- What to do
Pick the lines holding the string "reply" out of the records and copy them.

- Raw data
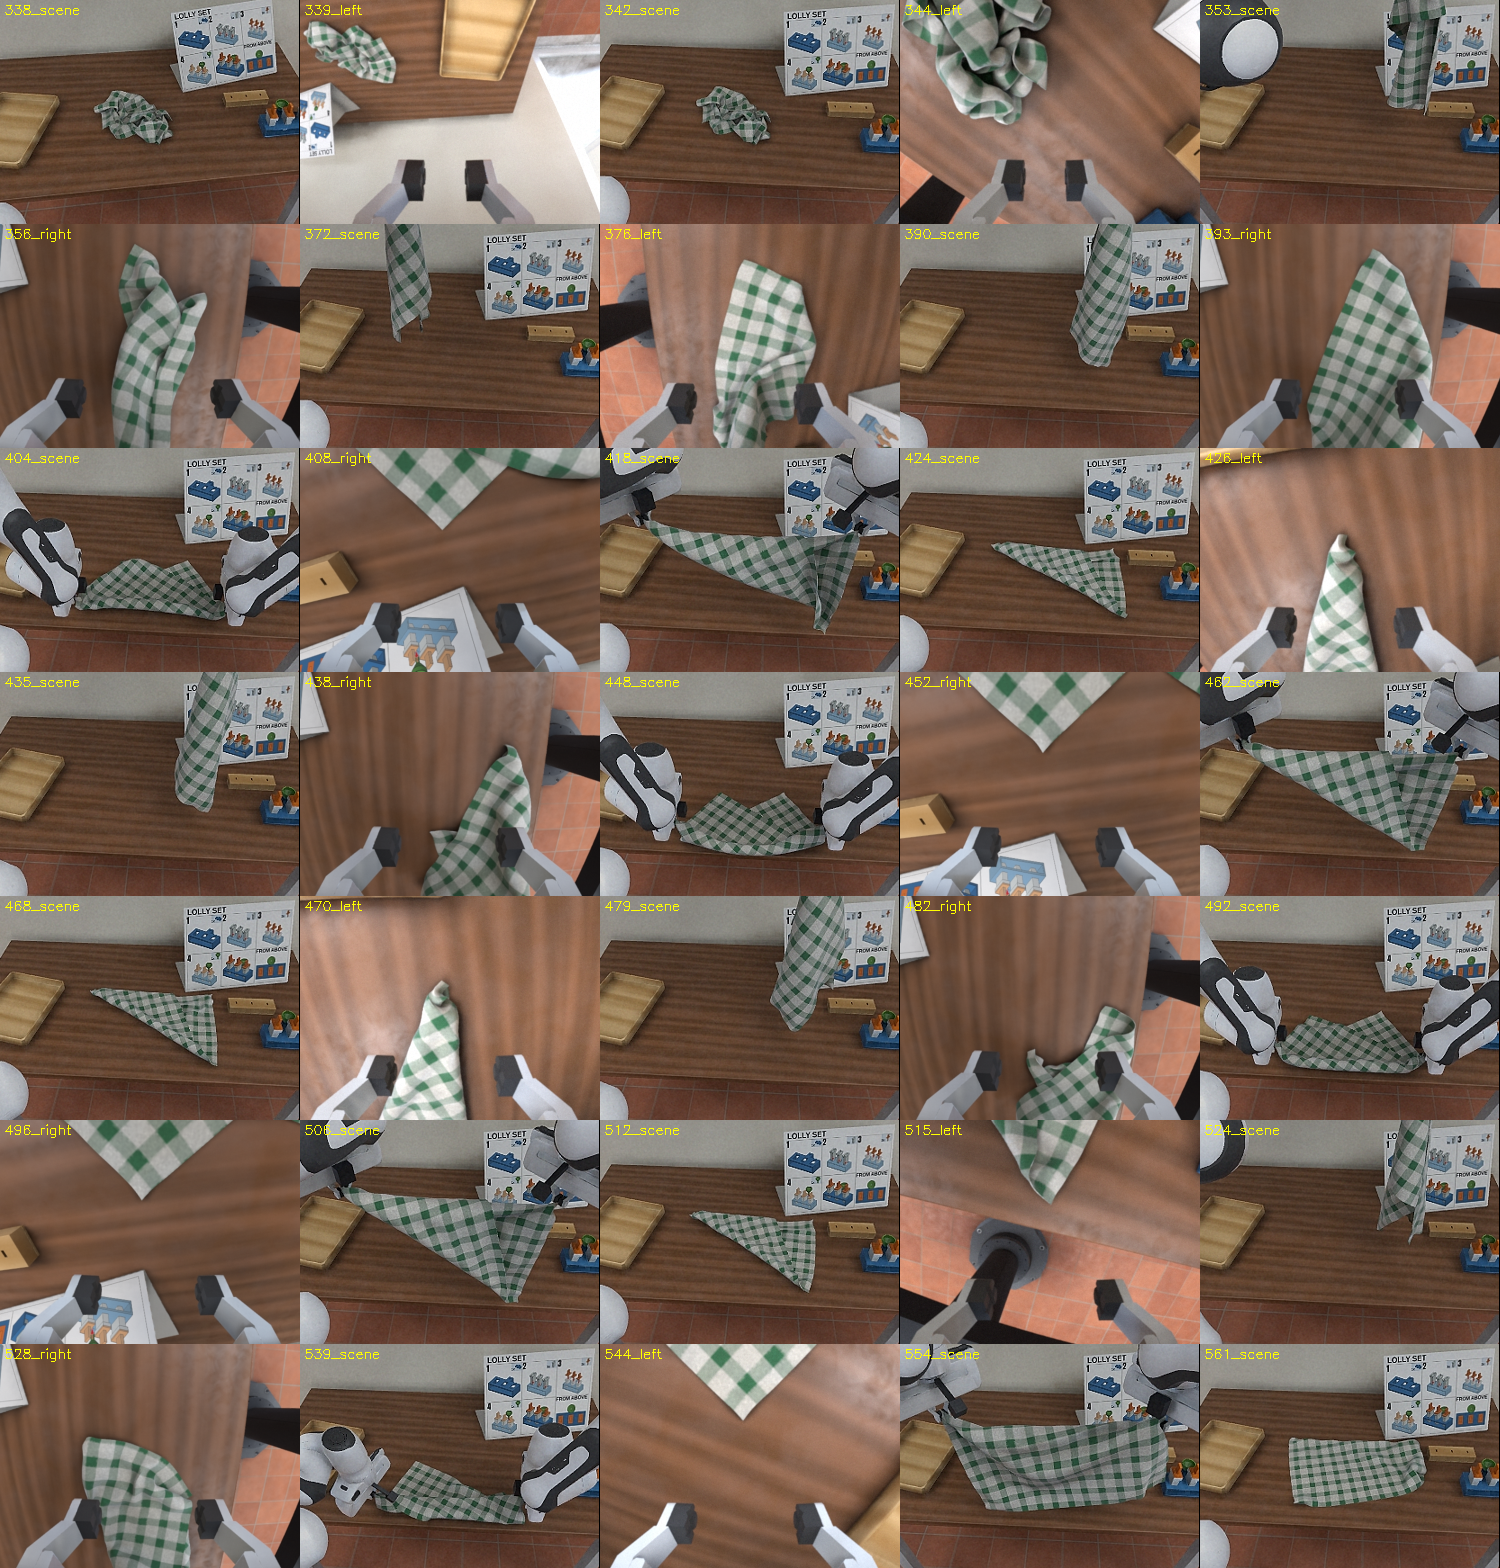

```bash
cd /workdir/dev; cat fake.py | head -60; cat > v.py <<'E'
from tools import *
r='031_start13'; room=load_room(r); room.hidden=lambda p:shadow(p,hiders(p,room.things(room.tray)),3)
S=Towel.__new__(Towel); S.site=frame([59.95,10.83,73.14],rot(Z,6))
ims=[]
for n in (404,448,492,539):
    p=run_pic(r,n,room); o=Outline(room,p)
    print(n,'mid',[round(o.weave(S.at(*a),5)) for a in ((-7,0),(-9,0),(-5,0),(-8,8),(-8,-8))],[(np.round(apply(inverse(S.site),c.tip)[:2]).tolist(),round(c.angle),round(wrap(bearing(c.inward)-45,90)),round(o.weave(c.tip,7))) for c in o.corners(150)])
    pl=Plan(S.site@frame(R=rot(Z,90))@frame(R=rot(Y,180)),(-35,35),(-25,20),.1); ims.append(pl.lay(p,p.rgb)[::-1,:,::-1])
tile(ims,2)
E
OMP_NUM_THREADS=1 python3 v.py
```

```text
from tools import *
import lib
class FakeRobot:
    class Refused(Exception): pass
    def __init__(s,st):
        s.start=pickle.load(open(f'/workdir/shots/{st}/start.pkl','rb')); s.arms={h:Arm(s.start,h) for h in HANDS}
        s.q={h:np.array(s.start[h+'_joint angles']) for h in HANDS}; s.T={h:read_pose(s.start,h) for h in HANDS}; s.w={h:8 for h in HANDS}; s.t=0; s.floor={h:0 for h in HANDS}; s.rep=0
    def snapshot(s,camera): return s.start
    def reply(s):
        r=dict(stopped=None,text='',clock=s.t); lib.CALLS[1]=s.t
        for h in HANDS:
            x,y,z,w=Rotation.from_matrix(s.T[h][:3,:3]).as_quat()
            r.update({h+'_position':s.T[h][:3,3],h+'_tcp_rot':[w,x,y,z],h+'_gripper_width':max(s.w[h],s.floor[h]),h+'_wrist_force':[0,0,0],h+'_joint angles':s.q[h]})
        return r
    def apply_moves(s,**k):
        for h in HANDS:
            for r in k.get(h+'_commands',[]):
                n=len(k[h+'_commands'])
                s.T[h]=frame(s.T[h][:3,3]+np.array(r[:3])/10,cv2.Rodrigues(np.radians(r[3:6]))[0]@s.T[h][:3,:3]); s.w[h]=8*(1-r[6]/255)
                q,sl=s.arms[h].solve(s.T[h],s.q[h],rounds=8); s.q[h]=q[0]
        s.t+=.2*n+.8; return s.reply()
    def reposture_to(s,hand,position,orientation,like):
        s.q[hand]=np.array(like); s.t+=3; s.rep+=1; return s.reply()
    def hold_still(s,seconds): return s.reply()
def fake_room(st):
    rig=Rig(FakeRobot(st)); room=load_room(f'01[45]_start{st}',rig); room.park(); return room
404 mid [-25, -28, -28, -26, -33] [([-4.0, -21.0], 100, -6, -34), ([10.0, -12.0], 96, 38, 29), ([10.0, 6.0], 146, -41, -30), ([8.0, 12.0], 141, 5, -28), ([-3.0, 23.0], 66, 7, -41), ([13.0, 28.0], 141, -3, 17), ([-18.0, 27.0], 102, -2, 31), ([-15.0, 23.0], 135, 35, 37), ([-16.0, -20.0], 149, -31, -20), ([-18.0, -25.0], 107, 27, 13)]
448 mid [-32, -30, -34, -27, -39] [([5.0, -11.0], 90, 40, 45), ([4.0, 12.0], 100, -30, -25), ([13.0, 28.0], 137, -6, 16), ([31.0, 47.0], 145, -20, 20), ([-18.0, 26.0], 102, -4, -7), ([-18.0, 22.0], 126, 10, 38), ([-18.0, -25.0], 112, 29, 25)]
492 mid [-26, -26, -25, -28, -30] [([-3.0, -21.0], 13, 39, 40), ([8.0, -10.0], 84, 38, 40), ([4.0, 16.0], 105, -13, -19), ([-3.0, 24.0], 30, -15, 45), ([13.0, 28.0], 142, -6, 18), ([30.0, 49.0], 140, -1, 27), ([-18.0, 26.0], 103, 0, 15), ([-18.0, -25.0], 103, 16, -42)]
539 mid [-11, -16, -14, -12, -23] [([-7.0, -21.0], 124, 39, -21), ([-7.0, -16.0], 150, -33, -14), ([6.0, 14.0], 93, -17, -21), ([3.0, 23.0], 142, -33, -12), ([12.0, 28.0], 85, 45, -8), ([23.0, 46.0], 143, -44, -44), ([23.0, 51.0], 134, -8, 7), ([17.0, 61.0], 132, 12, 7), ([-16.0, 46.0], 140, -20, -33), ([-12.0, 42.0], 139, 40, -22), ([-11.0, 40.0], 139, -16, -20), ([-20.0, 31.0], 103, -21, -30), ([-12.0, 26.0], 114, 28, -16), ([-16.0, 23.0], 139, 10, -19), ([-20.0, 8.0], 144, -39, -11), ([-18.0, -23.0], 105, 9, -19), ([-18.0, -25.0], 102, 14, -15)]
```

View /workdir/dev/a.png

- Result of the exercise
    def reply(s):
        s.t+=.2*n+.8; return s.reply()
        s.q[hand]=np.array(like); s.t+=3; s.rep+=1; return s.reply()
    def hold_still(s,seconds): return s.reply()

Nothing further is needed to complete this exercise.